Prediction market platform Polymarket officially announced its entry into indefinite futures (“perps”) trading business, further expanding its financial derivatives territory. The move follows reports that its main rival, Kalshi, a regulated U.S. prediction market platform, plans to launch cryptocurrency trading products including open-ended contracts. The so-called indefinite futures refer to futures contracts with no fixed expiry date. As long as the account margin is sufficient, investors can hold leveraged positions for a long time and close out the position at any time.

Polymarket has not made it clear whether its indefinite-term product will cover cryptocurrencies, but the platform has always been crypto-friendly. The company is built on the Ethereum and Polygon blockchains, and transactions are primarily denominated in the stablecoin USDC. Polymarket’s rapid growth in 2024 is largely driven by crypto traders. If their indefinite contracts are eventually included in crypto varieties, Polymarket and Kalshi will more directly compete in terms of functionality with platforms such as Robinhood, Coinbase and Kraken, which have successively added prediction market services in the past year, to further compete for young retail users who prefer high-risk speculation.

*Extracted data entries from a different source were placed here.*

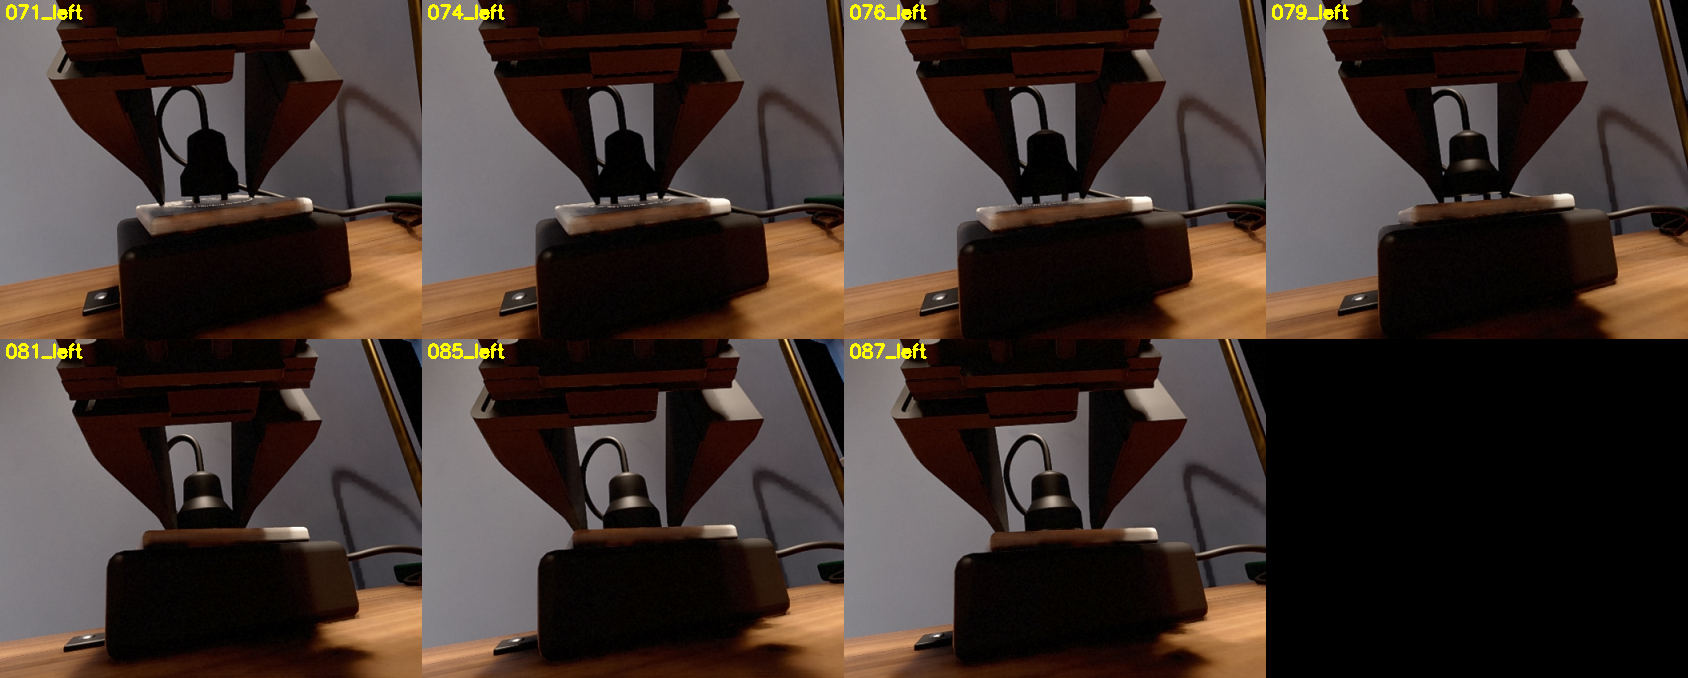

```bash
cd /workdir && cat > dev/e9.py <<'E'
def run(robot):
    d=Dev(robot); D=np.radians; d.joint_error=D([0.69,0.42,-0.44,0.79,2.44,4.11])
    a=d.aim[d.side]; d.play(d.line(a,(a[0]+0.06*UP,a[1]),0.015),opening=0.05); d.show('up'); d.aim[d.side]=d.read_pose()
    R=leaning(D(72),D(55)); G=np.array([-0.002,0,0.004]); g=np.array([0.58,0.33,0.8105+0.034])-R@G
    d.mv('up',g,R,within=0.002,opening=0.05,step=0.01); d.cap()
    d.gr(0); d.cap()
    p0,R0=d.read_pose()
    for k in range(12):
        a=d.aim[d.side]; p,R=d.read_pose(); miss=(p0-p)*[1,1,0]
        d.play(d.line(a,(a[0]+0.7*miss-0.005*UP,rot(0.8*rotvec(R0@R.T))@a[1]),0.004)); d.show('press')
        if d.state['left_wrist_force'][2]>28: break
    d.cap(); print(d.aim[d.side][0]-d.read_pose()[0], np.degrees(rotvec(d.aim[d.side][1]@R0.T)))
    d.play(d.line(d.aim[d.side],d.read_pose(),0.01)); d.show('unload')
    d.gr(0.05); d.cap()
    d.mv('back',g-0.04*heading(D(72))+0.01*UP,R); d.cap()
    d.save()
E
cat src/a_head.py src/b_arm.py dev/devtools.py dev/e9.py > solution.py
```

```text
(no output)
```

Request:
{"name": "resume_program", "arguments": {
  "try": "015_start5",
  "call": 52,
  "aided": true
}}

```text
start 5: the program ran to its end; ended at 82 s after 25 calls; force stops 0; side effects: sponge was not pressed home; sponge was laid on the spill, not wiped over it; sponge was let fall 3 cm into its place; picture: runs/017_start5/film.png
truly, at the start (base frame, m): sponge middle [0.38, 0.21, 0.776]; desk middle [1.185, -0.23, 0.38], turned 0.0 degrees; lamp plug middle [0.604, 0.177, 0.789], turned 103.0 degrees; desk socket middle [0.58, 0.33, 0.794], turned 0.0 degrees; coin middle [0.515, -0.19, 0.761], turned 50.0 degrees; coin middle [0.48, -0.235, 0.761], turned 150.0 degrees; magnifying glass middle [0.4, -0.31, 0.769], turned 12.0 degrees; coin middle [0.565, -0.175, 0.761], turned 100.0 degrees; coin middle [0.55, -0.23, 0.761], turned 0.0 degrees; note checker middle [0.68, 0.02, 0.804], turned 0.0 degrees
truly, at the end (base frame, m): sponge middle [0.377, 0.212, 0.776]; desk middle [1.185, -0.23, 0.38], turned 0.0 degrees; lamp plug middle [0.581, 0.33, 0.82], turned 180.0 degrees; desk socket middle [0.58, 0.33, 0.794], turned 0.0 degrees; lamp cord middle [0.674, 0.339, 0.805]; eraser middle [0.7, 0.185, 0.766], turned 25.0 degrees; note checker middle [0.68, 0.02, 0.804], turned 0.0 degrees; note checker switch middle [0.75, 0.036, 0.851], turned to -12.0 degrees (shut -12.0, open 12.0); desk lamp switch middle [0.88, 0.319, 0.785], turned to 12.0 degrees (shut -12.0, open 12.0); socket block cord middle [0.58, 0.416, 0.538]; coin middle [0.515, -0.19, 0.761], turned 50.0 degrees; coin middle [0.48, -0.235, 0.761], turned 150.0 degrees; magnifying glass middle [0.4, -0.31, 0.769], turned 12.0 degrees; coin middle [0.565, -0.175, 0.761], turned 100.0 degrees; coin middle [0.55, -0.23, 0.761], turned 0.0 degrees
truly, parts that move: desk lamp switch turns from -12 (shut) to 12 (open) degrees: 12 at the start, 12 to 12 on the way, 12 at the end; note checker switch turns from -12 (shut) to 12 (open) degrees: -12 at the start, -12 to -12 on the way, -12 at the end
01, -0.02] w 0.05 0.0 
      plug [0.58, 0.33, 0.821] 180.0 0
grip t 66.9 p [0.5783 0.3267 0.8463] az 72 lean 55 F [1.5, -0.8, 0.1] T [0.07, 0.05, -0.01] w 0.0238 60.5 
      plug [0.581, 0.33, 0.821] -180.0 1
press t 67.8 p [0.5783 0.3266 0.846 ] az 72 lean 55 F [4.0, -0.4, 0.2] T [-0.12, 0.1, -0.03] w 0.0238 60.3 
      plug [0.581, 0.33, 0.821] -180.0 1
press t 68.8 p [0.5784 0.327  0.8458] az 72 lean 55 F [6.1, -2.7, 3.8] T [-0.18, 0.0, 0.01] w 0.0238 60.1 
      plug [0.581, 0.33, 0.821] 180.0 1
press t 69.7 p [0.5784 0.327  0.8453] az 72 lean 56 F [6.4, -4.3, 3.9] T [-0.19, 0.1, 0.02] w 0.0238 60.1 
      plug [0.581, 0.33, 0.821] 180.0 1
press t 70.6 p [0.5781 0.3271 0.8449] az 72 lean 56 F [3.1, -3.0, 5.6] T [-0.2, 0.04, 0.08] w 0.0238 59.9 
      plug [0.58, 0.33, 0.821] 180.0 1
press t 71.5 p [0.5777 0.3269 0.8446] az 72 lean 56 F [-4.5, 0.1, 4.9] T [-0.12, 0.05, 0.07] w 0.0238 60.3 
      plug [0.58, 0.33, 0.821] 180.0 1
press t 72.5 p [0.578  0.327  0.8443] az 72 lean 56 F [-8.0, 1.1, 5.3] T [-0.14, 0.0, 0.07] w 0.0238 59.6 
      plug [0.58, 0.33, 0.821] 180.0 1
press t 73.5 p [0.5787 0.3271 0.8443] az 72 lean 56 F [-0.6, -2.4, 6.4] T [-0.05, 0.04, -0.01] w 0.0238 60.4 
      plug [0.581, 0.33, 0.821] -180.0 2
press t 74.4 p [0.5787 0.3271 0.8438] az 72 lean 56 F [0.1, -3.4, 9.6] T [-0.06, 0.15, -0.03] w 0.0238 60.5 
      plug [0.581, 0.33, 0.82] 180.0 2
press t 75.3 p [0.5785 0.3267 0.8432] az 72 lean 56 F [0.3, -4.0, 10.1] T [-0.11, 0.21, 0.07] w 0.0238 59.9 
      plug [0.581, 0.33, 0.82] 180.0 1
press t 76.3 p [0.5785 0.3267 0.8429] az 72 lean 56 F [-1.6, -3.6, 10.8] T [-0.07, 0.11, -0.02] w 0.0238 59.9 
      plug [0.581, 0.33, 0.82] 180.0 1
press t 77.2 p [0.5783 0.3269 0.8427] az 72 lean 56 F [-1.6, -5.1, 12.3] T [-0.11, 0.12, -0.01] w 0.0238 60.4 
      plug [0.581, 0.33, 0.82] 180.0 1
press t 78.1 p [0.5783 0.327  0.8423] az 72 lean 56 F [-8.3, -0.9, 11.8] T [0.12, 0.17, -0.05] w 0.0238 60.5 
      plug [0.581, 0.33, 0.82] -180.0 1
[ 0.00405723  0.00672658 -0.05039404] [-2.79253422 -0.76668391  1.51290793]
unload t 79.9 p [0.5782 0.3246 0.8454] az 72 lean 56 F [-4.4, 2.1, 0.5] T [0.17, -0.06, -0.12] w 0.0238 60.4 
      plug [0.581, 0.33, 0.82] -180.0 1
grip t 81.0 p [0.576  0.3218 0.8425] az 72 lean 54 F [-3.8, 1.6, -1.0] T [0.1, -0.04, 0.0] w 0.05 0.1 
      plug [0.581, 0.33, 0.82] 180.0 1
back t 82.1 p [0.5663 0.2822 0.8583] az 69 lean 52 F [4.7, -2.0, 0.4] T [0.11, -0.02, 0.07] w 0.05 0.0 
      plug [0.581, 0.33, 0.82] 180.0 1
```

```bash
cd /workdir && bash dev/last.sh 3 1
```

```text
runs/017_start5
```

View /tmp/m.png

Availability of such international open-ended contract products remains limited within the United States, but in the early days of the crypto industry they were extremely popular among global crypto traders as a tool to circumvent traditional financial restrictions. Competition for open-ended contracts among crypto exchanges has intensified in the past year: About a year ago, Coinbase acquired crypto derivatives exchange Deribit for $2.9 billion, the largest merger and acquisition in the crypto industry to date, giving Coinbase the ability to challenge giants such as Binance head-on in the international derivatives market. According to CoinGecko data, the annual trading volume of indefinite contracts on the world’s top centralized crypto exchanges will reach US$86.2 trillion in 2025, a year-on-year increase of approximately 47%.
Compared with spot trading, indefinite contracts can still bring considerable and sustained trading volume to the platform when currency prices are trading sideways or even when overall trading is weak. At a time when cryptocurrency prices are generally stagnating and market transactions are cooling down, Polymarket and Kalshi have chosen to enter the indefinite contract track, which is seen as an attempt to open up new growth points when crypto market sentiment is depressed. For traders, indefinite contracts can not only be used to amplify speculation on short-term price fluctuations, but can also be used to hedge existing positions and deploy in both long and short directions through the flexible use of leverage. There is room for operation regardless of whether the market is rising or falling.
Industry insiders pointed out that although indefinite contracts have advantages in improving liquidity and enriching trading strategies, their high leverage characteristics also mean higher risks and put forward more stringent requirements for margin management and risk control capabilities. At present, Polymarket has not made further comments on the new business, and Kalshi directly declined to comment.